Выбрать главу

--Да если честно, то я и сейчас не уверен, что не сплю.

--Ну, это ты уж про другое. Про тягу твою к нужности и значимости, потому и не уходишь отсюда. Счастье своё встретил, то, чего другим даже во сне присниться не сможет, а тебе, словно снег на голову свалилося, вот и не можешь подарку такому поверить.

--Вот оно что? Значит, я именно сейчас счастлив стал? – По природе человеческого противоречия вырвалось у меня наружу с ехидненькой полуухмылкой. Но самым главным оказалось именно то, что она сказала, попав прямо в точку, как бы всё разом и отмела, что просто так налетело, да приросло не на своём месте. Получалось, как не крути, права она, во всём права. Не хотел я возвращаться, вот и не стремился. Что ждало меня в той серенькой жизни? Родных и любимых – жаль, но по большому счёту, если разобраться, жизнь, которая давалась лишь раз была моею и, если у человека свобода выбора по вере предоставлялась самим Создателем, так почему же тогда не попробовать хоть раз отойти от привычного и выбрать, то, к чему всей душою прирастаешь? А в данный момент я просто как дитя был счастлив оказаться в этой сказочной для меня жизни.

 Жалобно заскрипел старомодный табурет, стоявший в углу под иконами. Повеяло лёгкой прохладой в изрядно протопленной кухне. Уходящий день дарил последние лучи солнца, а значит и света. Становилось не по себе. Словно от холодного морозного дыхания у меня забегали мурашки по спине под джинсовкой, распахнутой от домашнего тепла. Я вроде сытый и довольный чувствовал проникновенный взгляд кого-то, старавшийся изучить мои мысли. Внутри всё сжалось, готовясь дать отпор любому, проникающему ко мне в голову.
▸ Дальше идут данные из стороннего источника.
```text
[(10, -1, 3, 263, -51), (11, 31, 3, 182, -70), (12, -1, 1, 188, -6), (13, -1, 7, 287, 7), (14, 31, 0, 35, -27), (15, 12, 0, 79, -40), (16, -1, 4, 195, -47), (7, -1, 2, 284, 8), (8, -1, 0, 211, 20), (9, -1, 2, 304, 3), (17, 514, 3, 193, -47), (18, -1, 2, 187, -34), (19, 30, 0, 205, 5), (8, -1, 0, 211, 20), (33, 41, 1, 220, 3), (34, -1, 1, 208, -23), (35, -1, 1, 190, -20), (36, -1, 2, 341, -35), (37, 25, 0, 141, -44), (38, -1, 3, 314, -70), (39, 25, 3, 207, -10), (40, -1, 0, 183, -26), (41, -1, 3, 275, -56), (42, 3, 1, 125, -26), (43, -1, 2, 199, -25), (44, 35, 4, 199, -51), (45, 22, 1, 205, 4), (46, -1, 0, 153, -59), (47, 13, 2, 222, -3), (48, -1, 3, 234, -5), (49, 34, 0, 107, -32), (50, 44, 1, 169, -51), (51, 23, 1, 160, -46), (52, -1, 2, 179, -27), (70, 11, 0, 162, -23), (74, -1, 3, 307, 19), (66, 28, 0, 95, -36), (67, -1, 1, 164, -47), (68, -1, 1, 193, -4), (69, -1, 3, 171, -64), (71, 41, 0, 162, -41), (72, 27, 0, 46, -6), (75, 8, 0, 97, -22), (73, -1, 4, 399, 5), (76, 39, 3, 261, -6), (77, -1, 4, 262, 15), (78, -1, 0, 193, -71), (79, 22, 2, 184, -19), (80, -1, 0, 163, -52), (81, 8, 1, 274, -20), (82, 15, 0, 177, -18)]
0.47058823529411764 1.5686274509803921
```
--Папаня, не балуй. Уже испытали его, довольно. Всё-таки не он в нас, а мы в нём нужду имеем. – Произнесла странную речь в сторону промявшегося табурета сердобольная хозяйка. На что тут же, что-то крякнуло и появился однажды видимый мною полупрозрачный мужик. Обросший, нечёсаный, грязный и сильно костлявый – он не располагал к откровенным беседам. Скорее наоборот, до такой степени отталкивал, что хотелось поскорее избавиться от такого неприятного общества.

--Я что? Я ничего, милая. Это только для того, что бы не напугать, знаешь как послушать хотелось. А ночь и так сегодня длинная, да и луна будто кто запросил, полная и светлая, что при белом дне всё видать. Вон погляди, даже тени свои на лес набросила. Спать при такой луне всё едино не след, а вот сил у меня не меряно. Вот и придётся – либо всю ночь разговоры разговаривать, либо дело делать. – И переведя на меня большие мутные глаза, добавил. – Тебе, поди, интересно, чего ради я именно тебя выбрал?

--Трофим, вроде всё подробно рассказал о твоих  горестях, только  в толк не возьму при чём тут я? – Попытался я подпеть ему в унисон.

--Потому и не поймёшь, что не всё рассказал, да и не мог он всё рассказать, потому что моя это задача и то, если на то твоё добровольное согласие будет. Слово дашь, от дела не отступать пока силы у тебя будут, до самого конца сражаться, тогда и почему не посвятить тебя в мои печали-горести и смешки-радости. Да к тому ж оказался размешанным ты, не чистым, а отсюда, ежели, что не так пойдёт, то грех на тебе останется, тяжкой веригой ты его носить станешь.

--Это и здесь подстава, что ль, какая удумана? Если можно, то, пожалуйста, с этого места поподробней. А то вроде на одном языке говорим, только понять не в силах.

--Ты, гляжу, наелся? Ну, тогда со стула не грохнись, потому, наверное за это время от фильмы своей отвык уже. Вот и хочу тебя попросить кино одно посмотреть, только не одну ночь смотреть придётся. – Ехидненько шамкая почти беззубым ртом, промолвил Трифон.           

--Со стула грохаться не намерен, говори, что от меняя требуется, да и погнали твою фильму глядеть. – С нетерпением, устав от лишних присказок, намереваясь перейти от слов к делу, стал подгонять я честную компанию. Трифон, почему-то замолчал, и стал пристально разглядывать мои руки. Он просто до неприличия вперился в них, не желая больше ничего объяснять. Анюта, возмущенная таким поведением своего отца стала уговаривать его оттаять, но до тех пор, пока Трофим на него легонько не подул, дело с мёртвой точки не двигалось. Зато приведенный в себя таким способом Трифон, стал очень возбуждённым и странным.

--Послушай, мил человек, протяни свои руки к лампе. Не бойся, я только хочу чтобы дочка на них посмотрела.